Multiple speakers circled back to the same gap: the under-25 consumer is largely underserved by specialty coffee marketing right now.

This is a demographic with disposable income, strong platform presence, and a willingness to spend on experiences that align with their identity. Specialty coffee, done right, fits exactly that brief. But most of the marketing in this space is still aimed at people who already know what a V60 is.

The opportunity is not about dumbing things down. It is about finding a way to bring someone in before they know the vocabulary. Making the experience feel accessible and interesting rather than exclusive and intimidating. The brands that crack this in the next two years will own that relationship for a long time.

What People Were Actually Feeling

What I noticed was that none of this was presented with panic.
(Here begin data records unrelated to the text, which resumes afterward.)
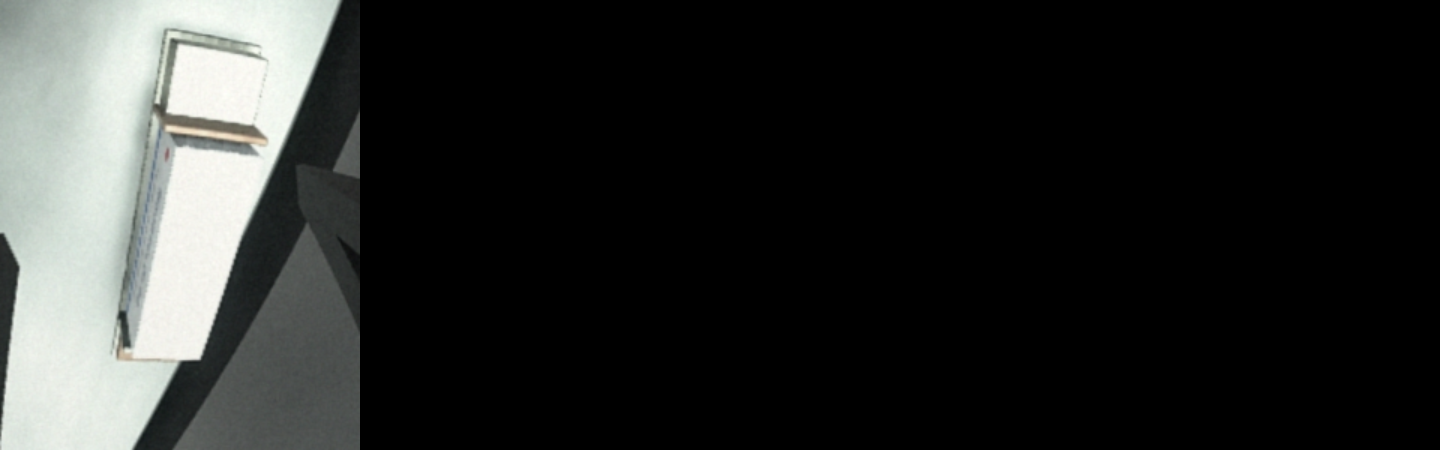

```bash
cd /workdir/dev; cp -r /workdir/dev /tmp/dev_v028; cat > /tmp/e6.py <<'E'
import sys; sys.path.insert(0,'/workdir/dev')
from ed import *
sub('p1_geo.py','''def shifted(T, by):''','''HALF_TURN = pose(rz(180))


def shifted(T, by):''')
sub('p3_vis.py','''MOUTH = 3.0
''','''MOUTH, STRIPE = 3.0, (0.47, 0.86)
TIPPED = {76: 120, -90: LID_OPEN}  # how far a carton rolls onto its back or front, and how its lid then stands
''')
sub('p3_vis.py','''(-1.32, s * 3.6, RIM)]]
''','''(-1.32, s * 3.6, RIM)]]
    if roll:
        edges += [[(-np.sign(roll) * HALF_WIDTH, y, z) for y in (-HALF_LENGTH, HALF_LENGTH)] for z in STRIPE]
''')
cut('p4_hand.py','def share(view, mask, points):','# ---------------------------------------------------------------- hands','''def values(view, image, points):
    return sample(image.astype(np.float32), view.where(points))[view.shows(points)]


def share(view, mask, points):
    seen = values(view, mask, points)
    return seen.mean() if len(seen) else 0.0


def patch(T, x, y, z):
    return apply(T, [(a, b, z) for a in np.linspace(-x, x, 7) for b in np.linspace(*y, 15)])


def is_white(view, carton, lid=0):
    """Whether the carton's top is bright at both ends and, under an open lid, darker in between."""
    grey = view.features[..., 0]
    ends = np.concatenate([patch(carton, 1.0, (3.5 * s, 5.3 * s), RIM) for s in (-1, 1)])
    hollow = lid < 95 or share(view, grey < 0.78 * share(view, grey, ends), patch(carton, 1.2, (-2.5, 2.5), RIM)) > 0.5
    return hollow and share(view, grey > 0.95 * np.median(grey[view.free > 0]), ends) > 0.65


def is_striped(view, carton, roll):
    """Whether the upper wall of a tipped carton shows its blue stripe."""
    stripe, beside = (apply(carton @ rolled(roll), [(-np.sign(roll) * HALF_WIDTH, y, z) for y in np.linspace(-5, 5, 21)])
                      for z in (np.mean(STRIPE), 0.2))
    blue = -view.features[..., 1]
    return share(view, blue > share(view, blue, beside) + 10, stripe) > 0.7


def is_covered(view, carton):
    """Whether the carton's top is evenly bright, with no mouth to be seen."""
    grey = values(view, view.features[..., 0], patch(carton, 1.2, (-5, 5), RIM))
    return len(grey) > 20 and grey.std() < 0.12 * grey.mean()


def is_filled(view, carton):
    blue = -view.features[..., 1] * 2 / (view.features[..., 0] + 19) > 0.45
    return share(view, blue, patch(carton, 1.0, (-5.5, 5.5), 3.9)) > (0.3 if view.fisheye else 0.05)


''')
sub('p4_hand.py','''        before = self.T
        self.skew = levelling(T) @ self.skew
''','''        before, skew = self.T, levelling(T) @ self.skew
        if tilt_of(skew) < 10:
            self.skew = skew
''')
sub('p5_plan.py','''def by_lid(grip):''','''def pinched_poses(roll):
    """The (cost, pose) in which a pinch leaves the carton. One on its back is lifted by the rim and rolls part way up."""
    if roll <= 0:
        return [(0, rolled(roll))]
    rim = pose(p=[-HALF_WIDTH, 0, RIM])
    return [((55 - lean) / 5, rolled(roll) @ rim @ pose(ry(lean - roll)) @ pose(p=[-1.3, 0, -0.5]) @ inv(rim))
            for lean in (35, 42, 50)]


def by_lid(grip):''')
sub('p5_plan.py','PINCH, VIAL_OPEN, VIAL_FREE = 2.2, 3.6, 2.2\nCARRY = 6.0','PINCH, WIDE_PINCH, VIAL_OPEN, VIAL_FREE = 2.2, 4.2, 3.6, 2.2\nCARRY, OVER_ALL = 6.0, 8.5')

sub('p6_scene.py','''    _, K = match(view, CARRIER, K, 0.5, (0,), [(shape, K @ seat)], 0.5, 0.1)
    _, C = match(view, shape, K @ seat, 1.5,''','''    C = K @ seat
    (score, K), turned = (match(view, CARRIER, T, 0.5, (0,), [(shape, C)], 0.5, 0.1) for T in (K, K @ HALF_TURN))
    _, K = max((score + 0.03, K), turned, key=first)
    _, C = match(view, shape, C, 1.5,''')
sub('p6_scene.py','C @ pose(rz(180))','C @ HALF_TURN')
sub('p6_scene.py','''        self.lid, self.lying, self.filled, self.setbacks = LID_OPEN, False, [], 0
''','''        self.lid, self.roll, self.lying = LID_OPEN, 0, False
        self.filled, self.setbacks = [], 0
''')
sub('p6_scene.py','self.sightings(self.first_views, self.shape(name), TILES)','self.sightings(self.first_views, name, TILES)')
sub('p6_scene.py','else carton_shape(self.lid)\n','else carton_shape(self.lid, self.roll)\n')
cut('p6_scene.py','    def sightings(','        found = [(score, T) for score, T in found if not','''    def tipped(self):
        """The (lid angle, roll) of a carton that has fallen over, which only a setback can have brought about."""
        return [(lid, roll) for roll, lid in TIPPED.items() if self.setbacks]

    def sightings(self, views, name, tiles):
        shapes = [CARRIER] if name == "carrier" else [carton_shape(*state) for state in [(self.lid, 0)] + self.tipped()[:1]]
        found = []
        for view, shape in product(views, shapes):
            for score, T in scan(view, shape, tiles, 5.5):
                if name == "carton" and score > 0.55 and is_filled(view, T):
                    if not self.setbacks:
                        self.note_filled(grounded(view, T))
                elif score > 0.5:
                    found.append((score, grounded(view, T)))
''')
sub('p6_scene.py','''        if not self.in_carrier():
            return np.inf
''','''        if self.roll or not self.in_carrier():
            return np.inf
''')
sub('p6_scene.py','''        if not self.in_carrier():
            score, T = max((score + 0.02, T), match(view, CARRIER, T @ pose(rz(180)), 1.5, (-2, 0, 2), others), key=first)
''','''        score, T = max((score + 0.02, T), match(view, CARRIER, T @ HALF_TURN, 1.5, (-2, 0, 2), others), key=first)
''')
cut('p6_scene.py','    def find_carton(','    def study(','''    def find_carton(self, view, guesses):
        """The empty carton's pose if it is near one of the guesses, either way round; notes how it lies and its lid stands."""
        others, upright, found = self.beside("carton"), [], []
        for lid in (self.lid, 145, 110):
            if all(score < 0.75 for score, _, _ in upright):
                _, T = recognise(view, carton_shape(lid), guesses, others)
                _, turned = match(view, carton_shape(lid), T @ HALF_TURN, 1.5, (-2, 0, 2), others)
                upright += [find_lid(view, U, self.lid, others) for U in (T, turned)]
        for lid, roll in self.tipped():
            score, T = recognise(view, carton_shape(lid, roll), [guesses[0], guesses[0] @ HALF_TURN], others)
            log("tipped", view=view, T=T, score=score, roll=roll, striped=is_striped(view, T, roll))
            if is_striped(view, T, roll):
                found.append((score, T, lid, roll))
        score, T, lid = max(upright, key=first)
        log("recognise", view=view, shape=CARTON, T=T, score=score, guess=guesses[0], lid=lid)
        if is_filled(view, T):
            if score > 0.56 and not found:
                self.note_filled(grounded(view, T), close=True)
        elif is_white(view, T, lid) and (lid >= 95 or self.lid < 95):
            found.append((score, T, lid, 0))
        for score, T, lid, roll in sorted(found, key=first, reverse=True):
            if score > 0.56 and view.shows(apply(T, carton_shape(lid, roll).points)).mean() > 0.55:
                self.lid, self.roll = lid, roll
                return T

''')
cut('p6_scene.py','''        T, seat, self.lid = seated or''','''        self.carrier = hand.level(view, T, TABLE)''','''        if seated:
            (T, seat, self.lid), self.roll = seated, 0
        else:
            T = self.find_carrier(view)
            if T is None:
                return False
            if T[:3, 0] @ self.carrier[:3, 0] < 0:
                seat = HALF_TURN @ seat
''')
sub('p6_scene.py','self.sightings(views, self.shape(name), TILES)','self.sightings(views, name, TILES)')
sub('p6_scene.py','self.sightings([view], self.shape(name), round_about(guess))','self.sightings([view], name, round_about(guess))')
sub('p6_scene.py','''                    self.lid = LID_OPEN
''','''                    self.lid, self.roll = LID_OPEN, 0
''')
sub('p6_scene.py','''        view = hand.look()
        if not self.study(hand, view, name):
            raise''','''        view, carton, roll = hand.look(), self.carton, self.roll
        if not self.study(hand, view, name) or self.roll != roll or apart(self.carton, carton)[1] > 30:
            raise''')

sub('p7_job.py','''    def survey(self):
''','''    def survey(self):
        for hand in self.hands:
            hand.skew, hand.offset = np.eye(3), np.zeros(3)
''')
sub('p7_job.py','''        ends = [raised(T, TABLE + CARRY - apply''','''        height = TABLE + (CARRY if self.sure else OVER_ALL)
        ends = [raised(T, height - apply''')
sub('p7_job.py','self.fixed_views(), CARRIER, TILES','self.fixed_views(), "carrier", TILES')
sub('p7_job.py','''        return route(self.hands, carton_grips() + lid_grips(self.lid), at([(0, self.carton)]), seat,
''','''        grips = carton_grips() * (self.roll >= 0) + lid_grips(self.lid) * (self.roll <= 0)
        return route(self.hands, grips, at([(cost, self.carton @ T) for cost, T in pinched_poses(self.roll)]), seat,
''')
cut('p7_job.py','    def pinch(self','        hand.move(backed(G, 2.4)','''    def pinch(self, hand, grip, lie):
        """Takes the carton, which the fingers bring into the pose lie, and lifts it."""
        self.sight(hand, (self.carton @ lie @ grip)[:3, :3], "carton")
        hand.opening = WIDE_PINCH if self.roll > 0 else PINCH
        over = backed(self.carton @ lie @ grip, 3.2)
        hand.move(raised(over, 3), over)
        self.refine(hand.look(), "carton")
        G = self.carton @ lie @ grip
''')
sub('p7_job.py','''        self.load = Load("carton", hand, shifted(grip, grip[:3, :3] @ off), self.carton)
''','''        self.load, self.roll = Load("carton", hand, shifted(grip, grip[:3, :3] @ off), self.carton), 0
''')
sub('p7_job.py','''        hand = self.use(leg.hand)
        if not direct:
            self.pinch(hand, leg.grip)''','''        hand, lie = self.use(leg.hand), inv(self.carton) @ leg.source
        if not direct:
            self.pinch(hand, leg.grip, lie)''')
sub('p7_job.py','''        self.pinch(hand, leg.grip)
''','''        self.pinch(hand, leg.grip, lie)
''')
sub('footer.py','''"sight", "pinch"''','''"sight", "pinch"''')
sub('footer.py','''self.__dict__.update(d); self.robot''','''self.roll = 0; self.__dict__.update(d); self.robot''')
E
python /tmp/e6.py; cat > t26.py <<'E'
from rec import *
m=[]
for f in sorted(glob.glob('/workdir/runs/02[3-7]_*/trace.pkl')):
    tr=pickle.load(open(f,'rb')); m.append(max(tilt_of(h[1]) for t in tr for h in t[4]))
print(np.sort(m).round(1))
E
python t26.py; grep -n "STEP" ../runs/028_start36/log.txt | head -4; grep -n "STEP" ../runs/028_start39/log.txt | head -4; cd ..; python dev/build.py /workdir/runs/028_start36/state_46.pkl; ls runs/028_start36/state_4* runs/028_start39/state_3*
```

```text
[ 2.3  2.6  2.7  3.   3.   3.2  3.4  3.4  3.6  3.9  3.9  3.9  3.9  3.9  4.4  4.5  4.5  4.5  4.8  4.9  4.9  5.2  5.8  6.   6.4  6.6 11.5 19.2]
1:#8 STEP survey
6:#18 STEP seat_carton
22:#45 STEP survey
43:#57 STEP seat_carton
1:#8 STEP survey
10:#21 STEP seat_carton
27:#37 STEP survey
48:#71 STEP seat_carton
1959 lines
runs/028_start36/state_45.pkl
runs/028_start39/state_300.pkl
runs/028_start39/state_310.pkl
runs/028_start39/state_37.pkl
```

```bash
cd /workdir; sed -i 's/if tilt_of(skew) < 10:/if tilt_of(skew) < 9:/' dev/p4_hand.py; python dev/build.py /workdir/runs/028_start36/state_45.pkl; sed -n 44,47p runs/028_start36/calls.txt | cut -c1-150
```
These are people who have been through difficult periods before. They understand what a genuine structural collapse looks like. They do not think we have come to that yet. The consensus was cautious optimism with a concrete basis. The numbers are still looking strong. World of Coffee Dubai already has strong forward bookings compared to last year, government infrastructure investment is continuing, new neighborhoods and metro expansions are creating new foot traffic opportunities.

The goal most people in that room have named for themselves is simple. Come out of this year steady and then walk into next year from a position of stability rather than recovery. Just like COVID, this challenge is a different shape. But the people who were in that room figured that one out too. The belief is that they will figure this one out as well.

One thing that came through clearly was the Emirati entrepreneurial conversations happening in private circles right now. Diversifying business models, exploring online channels, building community-driven concepts. These are not yet public conversations, but they are happening, and the regulatory environment is now more supportive of them than it has ever been. Full foreign ownership on the mainland, more flexibility in licensing, new structures for equity sharing. The conditions for building something new here are genuinely good.

Coffee Break Vol. 1

Some Names Worth Knowing

Each speaker was asked to name a local business that has inspired them or made a mark. The ones that came up: Dough Bai25hours HotelElite AgroBackyardFadie CakesTrioThe Mark Cafe.

If some of those are unfamiliar, worth looking them up. They represent the kind of embedded, community-driven businesses that the whole day was really about.


I want to say something about the event itself before I close this.

The specialty coffee market in the Middle East is growing fast. The region's branded coffee shop sector now has more than 11,160 outlets, and consumption is accelerating year on year. With that growth comes the temptation to only ever talk about the wins, the new openings, the beautiful roasts, the competition results.

Coffee Break chose not to do that. It chose to sit with the difficulty for a few hours and be honest about it. That's confidence right there, and I hope it becomes a regular thing. The industry needs it.